In addition to biographical files on Ohio authors, the Ohioana Library’s collection includes manuscripts, artwork, correspondence, and more. To celebrate the last day of National Archives Month, we’re highlighting some items from our Lois Lenski collection.
Lenski was born in 1893 in Springfield, Ohio, but soon moved to the small community of Anna. She was a voracious reader throughout her childhood. After graduating from Ohio State University, she studied at the Art Students’ League in New York and the Westminster School of Art in London, England. She began her literary career by illustrating the works of other writers such as Hugh Lofting (author of Doctor Dolittle) and Maud Hart Lovelace (author of the Betsy-Tacy books). The first two books that Lenski wrote herself–Skipping Village in 1927 and A Little Girl of Nineteen Hundred in 1928–were based on her own childhood in Ohio. Lenski went on to write numerous historical and regional novels for young people, and won the Newbery Award for Strawberry Girl in 1946. She died in 1974 at the age of 80.

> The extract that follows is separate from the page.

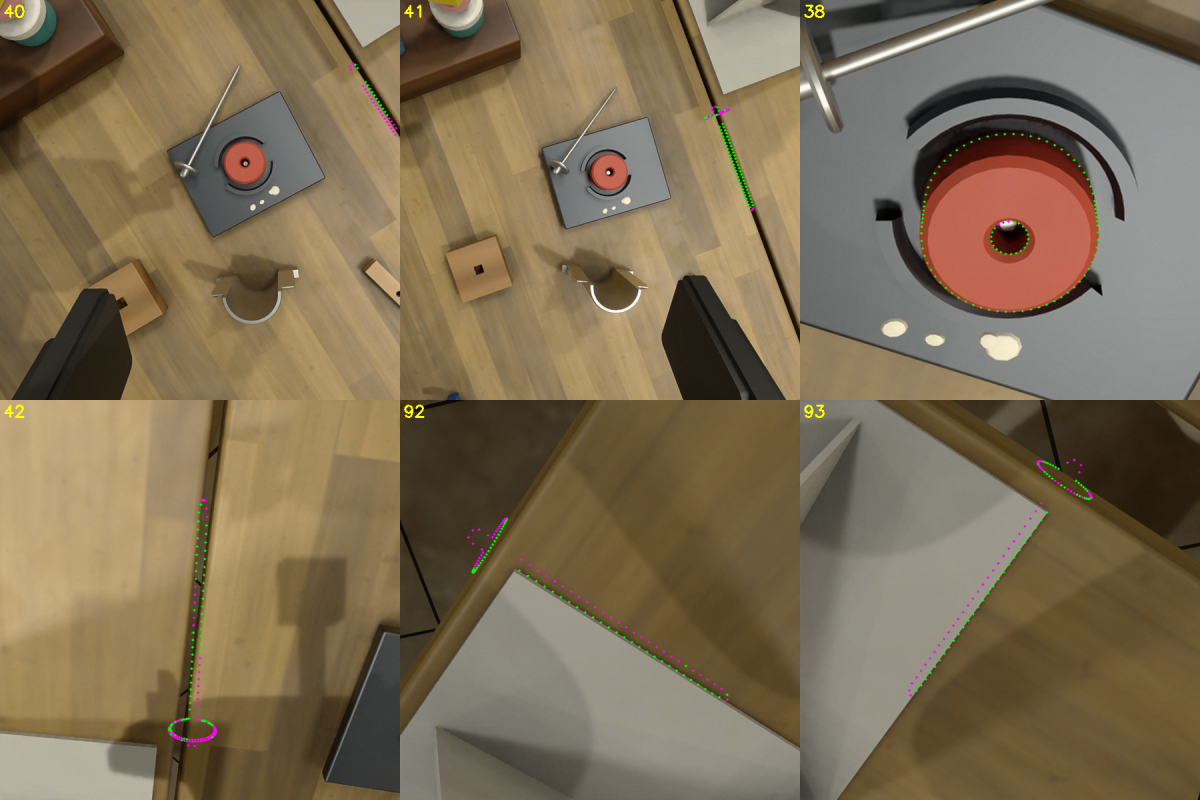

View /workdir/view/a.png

In the 1930s Lenski began to donate original artwork and other items to libraries, where they would be available to the public. The letter above was written in 1944 to the director of the Ohioana Library, offering to donate pieces from her first two books. The images below show some of these items.
On the left is the cover from a small mock-up of A Little Girl of Nineteen Hundred, showing that the book’s title changed slightly during the development process. The mock-up includes several pages and is hand-stitched. The middle image shows a later version of the same cover, sporting a revised title and finished artwork. On the right is the final cover from Ohioana’s collection copy of the book, which is a later edition. It shows a few more changes, including gold accents and a new publisher. (The original publisher, Frederick A. Stokes, was acquired by J.B. Lippincott in 1943.)
The image below left shows an interior page from the mock-up, including edits handwritten in pencil. At right is the same page from Ohioana’s collection copy.